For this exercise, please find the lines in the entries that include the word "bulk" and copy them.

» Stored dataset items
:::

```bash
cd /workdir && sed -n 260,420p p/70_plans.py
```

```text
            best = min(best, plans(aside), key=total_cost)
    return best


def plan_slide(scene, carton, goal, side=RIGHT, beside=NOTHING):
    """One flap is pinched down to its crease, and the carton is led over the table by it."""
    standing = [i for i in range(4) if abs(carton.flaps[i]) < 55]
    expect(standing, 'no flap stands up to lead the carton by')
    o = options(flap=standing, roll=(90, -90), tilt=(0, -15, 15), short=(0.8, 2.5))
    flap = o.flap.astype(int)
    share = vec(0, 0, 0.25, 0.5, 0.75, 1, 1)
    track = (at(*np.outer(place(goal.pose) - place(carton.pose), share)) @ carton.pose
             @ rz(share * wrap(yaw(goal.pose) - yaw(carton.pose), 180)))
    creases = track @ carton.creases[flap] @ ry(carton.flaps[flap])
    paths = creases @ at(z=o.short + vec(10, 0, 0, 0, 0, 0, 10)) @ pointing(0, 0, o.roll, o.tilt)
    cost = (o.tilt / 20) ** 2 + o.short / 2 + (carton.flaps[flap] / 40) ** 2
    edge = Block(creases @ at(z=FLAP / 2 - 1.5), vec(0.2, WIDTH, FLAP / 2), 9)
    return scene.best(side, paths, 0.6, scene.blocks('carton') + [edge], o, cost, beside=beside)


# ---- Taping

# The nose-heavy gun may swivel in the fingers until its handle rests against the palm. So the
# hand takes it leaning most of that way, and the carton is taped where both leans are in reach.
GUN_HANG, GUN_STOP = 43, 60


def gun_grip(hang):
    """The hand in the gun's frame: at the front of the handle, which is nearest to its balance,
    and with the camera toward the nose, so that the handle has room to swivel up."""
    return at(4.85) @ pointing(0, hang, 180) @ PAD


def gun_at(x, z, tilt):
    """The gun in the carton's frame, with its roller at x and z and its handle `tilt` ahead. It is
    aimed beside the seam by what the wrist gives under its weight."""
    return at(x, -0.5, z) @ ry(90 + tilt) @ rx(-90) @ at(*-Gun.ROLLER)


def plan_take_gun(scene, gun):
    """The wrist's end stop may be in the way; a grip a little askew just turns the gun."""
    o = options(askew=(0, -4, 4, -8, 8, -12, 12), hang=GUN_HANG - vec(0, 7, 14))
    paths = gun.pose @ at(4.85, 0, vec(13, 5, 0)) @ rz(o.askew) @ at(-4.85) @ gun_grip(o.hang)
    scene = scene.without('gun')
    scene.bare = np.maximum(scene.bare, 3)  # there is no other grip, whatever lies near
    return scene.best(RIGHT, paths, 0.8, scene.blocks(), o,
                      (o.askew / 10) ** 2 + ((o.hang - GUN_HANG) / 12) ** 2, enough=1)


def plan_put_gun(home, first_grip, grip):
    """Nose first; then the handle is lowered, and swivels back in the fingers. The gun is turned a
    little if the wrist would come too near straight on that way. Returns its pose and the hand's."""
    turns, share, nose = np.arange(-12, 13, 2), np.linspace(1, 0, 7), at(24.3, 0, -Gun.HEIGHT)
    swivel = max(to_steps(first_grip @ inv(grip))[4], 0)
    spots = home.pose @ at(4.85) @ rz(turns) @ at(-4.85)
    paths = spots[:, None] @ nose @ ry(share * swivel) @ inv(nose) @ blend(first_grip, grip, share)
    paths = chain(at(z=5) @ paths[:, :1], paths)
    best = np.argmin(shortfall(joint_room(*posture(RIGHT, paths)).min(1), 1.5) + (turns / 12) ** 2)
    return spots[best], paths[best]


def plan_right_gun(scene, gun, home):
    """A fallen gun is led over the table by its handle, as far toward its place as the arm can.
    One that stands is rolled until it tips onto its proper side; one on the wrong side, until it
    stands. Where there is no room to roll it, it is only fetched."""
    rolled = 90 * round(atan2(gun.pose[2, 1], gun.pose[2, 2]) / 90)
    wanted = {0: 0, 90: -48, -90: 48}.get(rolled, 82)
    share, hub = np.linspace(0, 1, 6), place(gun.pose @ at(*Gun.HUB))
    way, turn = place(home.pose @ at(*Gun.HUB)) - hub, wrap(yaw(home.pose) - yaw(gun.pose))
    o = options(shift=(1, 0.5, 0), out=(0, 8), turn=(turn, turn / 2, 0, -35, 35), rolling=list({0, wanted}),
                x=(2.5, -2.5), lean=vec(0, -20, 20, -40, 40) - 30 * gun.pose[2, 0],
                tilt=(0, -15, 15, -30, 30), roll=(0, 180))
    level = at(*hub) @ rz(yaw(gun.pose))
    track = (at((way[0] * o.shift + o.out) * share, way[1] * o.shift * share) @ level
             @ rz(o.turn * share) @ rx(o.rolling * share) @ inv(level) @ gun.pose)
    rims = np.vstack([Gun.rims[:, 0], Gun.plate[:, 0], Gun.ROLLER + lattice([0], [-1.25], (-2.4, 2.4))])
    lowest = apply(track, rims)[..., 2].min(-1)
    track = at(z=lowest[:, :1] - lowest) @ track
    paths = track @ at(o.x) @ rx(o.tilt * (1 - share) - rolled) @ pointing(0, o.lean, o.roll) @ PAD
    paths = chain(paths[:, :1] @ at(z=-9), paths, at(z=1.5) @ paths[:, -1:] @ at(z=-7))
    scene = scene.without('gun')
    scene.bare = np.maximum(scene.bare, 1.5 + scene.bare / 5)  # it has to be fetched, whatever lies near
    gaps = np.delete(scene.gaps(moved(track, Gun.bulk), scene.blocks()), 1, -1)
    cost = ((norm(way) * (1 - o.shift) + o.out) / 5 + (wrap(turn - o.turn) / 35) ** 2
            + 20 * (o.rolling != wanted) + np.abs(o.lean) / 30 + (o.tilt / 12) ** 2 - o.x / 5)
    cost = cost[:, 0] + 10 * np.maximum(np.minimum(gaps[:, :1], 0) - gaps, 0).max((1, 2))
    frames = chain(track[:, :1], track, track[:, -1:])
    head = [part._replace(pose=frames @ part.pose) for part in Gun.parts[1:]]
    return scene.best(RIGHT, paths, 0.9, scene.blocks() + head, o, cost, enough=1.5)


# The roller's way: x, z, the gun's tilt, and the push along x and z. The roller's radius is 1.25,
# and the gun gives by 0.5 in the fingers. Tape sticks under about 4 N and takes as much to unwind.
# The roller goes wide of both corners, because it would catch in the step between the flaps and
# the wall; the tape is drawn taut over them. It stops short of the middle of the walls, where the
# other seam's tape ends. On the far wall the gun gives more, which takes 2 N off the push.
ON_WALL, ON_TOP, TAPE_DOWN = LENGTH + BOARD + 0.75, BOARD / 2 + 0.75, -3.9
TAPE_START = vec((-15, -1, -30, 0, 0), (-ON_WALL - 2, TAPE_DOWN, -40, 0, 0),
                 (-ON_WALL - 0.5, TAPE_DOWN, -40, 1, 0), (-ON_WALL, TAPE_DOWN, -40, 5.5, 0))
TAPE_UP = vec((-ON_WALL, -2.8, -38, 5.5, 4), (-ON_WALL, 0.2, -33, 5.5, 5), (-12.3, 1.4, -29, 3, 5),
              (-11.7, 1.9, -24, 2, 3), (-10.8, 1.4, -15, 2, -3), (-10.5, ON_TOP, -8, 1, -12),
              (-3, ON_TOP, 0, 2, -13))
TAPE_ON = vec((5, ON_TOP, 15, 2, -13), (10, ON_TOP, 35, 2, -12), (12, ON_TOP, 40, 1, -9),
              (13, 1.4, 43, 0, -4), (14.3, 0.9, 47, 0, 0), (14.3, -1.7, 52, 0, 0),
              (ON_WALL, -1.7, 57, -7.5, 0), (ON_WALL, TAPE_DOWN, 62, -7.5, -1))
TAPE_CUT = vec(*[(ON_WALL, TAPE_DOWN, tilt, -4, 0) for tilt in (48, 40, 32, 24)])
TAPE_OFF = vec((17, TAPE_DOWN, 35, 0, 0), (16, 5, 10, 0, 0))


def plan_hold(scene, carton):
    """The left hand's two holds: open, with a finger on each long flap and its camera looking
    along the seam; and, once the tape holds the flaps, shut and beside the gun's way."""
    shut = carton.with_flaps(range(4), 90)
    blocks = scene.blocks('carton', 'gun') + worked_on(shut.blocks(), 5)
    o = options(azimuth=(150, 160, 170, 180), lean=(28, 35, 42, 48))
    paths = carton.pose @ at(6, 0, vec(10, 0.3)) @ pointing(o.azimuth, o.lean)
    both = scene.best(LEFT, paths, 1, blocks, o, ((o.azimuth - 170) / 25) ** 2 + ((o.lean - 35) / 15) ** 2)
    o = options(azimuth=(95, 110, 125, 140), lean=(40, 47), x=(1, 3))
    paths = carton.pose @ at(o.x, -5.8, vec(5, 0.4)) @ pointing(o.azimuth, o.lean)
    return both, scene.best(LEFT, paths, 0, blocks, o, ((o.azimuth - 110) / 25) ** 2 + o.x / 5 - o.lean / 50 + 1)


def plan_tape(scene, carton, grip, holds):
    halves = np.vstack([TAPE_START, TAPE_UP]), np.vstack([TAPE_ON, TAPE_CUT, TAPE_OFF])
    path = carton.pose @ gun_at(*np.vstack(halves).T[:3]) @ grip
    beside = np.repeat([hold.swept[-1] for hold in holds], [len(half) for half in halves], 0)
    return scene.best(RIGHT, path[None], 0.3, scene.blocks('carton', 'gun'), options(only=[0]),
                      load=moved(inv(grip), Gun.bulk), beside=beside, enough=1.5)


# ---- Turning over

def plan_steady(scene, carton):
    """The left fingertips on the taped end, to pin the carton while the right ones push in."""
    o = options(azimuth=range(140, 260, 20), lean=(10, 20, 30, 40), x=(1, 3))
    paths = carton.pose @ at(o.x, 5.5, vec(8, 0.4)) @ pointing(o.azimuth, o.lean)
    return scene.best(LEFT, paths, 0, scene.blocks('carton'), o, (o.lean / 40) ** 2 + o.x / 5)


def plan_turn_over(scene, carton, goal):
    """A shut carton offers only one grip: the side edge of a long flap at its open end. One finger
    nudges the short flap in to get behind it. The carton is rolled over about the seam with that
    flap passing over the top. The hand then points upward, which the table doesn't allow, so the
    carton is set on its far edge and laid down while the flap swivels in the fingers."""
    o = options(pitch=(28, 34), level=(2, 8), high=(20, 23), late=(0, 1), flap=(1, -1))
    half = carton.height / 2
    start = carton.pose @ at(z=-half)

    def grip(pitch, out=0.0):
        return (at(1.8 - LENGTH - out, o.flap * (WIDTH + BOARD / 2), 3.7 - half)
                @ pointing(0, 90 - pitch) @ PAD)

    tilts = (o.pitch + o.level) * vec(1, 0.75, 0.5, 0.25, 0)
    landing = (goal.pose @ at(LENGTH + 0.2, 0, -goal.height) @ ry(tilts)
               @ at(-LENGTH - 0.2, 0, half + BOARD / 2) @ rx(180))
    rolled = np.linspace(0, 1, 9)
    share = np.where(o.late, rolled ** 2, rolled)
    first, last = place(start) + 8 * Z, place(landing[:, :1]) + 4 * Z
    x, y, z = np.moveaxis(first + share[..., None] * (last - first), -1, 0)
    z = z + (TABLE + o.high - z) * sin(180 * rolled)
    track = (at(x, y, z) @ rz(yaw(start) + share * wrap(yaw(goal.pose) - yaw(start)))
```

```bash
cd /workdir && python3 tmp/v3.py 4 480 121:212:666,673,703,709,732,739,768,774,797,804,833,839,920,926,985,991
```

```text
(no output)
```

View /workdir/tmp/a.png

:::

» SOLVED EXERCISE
    gaps = np.delete(scene.gaps(moved(track, Gun.bulk), scene.blocks()), 1, -1)
                      load=moved(inv(grip), Gun.bulk), beside=beside, enough=1.5)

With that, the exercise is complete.